The Psychology of Christianity 3.3

Science has conquered one field after another, until now it is entering the most complex, the most inaccessible, and, of all, the most sacred domain—that of religion.
E D Starbuck, The Psychology of Religion (1899)

© Dr M D Magee
Contents Updated: Monday, 25 September 2006

Abstract

Why do people believe? The question is one of psychology. Is belief an assortment of psychological delusions, differing from the psychological delusions of other religions only in cultural details? William James explained psychology as looking into our minds and reporting of feelings, cognitions, reasonings. Belief involves these and so is a legitimate subject for psychological enquiry. But one has to take care who is enquiring. A Christian will not give honest inquiry at all but Christian apologetics. Children brought up with no religion at all can be astonished by the bizarre rituals of their religious cousins, something the Christian indoctrinated into these habits from infancy cannot comprehend. Religion is a social phenomenon, forced on to people by society as a convention, using psychological methods usually from an early age. Christianity is fed infants with their mothers’ milk. They have no choice in the matter. That is indoctrination.

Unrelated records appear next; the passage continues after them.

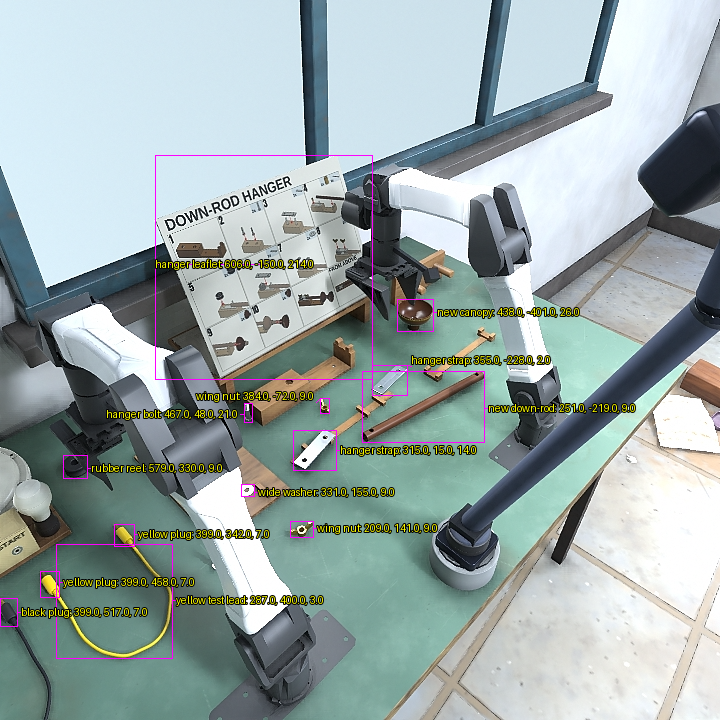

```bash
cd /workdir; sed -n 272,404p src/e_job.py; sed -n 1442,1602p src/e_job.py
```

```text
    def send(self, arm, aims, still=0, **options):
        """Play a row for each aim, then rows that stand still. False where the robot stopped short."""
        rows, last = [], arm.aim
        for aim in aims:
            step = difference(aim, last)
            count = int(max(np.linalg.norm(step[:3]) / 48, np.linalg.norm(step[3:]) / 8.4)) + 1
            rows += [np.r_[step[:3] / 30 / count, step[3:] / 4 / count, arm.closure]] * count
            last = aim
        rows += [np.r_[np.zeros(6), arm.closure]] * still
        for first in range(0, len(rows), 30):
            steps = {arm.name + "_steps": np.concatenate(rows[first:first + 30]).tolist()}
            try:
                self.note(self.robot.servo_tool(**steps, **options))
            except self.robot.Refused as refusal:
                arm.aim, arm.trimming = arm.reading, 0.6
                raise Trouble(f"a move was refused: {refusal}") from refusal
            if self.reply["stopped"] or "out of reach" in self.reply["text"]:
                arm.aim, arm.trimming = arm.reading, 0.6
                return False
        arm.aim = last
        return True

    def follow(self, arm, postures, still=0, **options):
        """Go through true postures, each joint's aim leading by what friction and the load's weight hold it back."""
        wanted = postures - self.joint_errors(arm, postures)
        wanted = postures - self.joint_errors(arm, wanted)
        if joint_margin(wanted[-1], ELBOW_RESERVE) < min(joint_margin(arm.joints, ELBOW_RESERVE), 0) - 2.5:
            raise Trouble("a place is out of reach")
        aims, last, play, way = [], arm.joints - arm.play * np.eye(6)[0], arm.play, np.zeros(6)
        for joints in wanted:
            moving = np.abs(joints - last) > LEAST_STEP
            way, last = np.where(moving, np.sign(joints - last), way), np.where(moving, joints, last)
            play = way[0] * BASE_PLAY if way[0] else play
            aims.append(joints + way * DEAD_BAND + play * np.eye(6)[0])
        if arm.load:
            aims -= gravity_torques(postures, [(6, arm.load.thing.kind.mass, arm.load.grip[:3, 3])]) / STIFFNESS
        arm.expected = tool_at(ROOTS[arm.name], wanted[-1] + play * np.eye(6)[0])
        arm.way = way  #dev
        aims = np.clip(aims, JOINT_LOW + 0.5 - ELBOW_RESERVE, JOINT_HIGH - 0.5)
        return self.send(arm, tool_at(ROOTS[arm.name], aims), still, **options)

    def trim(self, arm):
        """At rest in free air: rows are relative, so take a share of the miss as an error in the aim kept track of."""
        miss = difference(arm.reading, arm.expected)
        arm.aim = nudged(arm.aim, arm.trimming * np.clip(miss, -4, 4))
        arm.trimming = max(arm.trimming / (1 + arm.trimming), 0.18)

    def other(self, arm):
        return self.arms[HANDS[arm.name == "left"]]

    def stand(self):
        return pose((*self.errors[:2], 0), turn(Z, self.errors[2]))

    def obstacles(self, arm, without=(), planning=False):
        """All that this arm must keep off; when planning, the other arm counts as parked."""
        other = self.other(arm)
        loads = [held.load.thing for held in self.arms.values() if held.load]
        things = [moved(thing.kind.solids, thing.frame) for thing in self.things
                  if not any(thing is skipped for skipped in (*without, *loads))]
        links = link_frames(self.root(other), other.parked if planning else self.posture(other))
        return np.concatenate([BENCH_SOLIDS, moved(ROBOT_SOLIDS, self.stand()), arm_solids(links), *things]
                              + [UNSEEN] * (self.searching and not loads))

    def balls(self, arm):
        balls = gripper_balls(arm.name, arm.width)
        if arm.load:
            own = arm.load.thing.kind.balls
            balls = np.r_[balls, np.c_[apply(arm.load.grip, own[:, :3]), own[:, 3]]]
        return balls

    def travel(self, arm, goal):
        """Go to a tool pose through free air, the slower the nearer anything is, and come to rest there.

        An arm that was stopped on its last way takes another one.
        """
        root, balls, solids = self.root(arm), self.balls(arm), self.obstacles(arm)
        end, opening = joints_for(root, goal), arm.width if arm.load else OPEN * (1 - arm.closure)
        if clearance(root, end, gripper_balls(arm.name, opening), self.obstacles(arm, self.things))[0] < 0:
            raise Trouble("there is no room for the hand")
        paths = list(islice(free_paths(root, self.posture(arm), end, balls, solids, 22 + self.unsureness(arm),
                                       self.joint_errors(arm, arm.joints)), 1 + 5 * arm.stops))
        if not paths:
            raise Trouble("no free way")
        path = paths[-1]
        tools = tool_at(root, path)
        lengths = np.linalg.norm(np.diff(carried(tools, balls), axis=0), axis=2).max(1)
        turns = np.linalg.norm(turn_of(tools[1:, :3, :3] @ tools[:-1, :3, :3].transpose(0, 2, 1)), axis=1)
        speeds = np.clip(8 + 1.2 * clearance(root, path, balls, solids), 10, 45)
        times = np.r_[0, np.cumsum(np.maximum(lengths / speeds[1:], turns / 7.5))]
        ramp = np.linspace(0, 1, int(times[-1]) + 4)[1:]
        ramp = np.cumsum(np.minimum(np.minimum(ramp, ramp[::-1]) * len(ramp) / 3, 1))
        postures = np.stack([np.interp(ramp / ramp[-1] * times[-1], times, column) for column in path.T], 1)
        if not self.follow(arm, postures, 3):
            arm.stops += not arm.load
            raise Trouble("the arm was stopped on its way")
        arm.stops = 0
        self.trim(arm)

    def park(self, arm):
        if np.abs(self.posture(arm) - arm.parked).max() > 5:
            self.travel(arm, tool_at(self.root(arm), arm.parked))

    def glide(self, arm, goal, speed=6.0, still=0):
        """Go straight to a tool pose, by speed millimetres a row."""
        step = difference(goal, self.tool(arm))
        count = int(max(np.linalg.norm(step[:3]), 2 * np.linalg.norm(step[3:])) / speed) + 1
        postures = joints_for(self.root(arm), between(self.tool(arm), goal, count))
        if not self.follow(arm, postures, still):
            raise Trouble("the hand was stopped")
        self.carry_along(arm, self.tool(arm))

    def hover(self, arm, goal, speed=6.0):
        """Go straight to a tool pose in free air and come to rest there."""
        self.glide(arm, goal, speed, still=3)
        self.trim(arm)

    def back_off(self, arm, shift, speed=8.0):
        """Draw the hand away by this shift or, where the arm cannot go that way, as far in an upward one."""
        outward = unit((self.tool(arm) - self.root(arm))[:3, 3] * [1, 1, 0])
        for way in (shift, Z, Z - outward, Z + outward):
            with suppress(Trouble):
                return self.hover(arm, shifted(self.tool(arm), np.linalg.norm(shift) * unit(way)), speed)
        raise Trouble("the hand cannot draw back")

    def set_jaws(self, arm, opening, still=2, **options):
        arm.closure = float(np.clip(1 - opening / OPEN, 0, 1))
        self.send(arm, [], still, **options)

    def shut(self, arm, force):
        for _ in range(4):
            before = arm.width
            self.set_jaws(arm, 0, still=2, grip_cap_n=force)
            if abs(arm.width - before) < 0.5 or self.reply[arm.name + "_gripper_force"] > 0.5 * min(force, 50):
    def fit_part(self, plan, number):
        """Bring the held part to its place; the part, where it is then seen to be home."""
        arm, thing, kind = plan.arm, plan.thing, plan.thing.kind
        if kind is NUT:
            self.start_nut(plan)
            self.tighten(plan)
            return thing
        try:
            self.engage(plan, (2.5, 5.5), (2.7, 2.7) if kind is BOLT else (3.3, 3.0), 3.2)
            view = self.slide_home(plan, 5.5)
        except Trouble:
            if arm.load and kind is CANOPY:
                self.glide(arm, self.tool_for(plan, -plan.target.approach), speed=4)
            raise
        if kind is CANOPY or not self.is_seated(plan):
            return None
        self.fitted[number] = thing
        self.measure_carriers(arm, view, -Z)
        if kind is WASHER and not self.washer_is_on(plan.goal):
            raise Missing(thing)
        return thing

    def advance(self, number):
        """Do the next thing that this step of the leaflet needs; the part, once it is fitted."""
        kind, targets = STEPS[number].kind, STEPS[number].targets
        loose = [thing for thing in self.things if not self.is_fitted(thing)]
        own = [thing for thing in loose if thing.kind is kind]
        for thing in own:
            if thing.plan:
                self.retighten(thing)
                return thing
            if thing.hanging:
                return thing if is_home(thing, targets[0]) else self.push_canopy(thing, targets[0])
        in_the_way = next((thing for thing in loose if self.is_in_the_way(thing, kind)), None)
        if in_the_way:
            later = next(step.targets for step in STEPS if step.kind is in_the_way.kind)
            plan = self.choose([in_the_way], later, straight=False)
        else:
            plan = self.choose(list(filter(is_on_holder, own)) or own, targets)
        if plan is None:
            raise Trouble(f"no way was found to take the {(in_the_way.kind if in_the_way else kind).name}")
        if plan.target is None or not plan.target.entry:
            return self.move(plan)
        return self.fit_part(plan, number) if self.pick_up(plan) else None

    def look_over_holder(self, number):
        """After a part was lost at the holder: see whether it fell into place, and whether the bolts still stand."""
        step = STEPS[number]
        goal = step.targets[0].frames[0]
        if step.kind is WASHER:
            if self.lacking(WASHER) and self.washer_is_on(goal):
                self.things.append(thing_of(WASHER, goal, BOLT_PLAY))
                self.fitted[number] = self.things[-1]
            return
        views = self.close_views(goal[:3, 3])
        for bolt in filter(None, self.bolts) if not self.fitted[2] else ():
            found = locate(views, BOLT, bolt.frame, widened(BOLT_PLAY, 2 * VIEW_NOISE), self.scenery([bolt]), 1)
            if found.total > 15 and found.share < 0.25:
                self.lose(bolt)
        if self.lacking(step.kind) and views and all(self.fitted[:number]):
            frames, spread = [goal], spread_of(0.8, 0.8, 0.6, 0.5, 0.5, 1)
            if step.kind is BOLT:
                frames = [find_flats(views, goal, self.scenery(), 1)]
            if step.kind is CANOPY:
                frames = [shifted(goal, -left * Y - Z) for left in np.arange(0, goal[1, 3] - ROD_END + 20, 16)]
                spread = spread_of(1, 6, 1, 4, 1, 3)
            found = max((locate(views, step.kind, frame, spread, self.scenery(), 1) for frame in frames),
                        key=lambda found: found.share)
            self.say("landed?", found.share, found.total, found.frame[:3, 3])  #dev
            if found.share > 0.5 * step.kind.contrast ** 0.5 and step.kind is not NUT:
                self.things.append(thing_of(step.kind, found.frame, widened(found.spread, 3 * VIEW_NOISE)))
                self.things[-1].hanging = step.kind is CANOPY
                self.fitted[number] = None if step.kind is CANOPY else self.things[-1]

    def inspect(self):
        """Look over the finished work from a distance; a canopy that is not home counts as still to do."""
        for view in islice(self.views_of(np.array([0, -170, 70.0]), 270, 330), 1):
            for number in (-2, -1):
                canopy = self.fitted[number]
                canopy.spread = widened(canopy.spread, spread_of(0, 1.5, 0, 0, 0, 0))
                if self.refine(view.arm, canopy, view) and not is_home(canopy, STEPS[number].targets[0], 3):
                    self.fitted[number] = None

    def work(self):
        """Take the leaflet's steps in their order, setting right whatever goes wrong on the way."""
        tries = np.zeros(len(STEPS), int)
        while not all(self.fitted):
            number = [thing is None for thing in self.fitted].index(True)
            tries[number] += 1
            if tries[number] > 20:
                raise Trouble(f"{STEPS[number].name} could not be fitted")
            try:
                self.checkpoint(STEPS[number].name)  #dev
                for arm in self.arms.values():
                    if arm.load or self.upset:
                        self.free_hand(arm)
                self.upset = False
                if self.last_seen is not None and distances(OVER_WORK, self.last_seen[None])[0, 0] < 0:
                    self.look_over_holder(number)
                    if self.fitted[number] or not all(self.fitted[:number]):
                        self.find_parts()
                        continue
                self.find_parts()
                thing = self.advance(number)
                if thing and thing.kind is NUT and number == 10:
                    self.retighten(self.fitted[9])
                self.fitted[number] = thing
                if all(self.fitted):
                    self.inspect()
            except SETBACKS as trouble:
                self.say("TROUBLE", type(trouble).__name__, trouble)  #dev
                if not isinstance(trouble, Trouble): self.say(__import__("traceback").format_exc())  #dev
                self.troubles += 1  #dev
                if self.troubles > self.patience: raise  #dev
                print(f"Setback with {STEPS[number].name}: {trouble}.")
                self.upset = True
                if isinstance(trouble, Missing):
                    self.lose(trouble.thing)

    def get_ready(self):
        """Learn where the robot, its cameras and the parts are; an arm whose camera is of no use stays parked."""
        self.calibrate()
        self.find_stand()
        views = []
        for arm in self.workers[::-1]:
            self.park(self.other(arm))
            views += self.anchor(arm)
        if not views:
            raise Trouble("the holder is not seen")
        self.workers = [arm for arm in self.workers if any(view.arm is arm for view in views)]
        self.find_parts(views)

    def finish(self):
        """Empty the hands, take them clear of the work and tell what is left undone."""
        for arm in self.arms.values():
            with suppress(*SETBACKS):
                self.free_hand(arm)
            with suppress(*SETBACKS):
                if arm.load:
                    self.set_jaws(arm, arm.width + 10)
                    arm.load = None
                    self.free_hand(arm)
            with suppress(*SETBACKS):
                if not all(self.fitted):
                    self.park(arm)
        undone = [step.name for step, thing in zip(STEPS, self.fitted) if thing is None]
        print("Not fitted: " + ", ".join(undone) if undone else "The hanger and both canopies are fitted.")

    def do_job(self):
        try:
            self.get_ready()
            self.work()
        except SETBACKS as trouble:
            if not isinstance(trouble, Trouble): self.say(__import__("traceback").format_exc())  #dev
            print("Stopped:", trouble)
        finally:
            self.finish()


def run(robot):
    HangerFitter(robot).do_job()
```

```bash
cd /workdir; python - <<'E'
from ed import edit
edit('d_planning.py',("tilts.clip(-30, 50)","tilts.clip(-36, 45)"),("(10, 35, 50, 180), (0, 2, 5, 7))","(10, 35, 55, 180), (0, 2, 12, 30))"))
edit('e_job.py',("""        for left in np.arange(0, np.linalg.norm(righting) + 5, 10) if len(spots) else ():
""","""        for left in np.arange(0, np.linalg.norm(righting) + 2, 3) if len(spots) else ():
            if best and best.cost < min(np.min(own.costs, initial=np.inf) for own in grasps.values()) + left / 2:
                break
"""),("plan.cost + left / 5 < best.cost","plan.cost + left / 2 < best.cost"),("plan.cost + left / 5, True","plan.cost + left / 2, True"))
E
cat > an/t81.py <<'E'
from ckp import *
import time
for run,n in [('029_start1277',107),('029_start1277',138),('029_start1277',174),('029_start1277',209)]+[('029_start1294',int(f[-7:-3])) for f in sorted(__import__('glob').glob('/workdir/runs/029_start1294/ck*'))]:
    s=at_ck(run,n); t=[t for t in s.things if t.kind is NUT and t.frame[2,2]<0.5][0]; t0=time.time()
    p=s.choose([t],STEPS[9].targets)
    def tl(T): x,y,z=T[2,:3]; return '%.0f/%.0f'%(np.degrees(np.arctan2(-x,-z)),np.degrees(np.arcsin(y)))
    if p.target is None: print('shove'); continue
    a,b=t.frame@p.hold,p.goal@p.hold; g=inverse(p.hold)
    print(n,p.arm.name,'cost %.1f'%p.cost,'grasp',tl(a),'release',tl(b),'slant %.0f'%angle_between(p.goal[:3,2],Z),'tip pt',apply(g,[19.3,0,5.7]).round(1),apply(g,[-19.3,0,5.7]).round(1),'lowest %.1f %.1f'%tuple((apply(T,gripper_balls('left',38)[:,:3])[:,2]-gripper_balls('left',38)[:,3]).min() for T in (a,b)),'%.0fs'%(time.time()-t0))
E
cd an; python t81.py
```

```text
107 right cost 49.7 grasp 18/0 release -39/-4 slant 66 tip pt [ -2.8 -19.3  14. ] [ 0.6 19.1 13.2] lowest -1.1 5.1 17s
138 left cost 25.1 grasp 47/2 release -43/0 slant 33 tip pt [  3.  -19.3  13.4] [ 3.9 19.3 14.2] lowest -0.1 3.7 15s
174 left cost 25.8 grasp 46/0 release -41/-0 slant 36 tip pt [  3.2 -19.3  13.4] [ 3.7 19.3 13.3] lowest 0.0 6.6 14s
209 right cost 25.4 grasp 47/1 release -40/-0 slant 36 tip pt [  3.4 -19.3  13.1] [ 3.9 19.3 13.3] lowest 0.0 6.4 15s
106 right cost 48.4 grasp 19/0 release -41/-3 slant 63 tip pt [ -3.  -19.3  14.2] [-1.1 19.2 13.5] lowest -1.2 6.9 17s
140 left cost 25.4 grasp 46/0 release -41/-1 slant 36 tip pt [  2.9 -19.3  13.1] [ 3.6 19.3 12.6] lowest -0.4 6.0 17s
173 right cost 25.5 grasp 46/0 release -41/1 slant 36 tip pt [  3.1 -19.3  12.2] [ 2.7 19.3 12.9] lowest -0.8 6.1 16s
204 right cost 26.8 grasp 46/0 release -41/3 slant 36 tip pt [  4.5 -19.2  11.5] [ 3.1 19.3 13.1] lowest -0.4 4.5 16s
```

Psychology and Religion: Conclusion

If the psychologist can explain all the facts of the religious consciousness by scientific laws then there is no psychological proof of God’s presence and influence in our lives.
Professor J B Pratt

Religion can be explained by normal psychology. If religious people think that is not true, that psychology is inadequate to explain religion, then they must show why they think so. They must offer evidence, but Christians have a great problem with evidence. They do not need it themselves, so find it difficult understanding why anyone else does. Essentially belief is wish fulfilment butressed by certain psychological phenomena that are sufficient for the uneducated and uncomprehending sheep. Christians claim some benefits from religion, and there are some, but they go on to say that therefore it is true. There is evil in the world, explained by the Devil, but broadly it seems pleasant, so it must be made by a benevolent God. That is nice and easy and they can understand it, but it is not true. Evolution makes our relationship with the world a necessity, not God, but it is far too difficult for most Christians to understand. The ones that can understand it are often paid by the religion directly or indirectly, and so will not admit it, or are even paid to present flimsy contrary “evidence” that the sheep lap up, even though it is baseless.

The wish for a God the Father, a father figure for grown up children, and the hope to be a god, immortalized by the supposed afterlife, are wishes that religion claims to fulfil on the basis of an ancient myth, but for which there is otherwise not a jot of proof. That, though, to Thouless is not proof they are not true! And it is not, but it is evidence, and to believe something is true because it has not been proven false would mean that Christians ought to believe many things that are utterly abhorent to them. Islam claims to be a further revelation beyond Christianity, and what proof is there that it is false? if there is none, Christians ought to believe it, if their belief in their own religion is a general principle. It would be better if it were for all religions because then religionists would not be trying to kill each other but would be obliged to accept each other’s views.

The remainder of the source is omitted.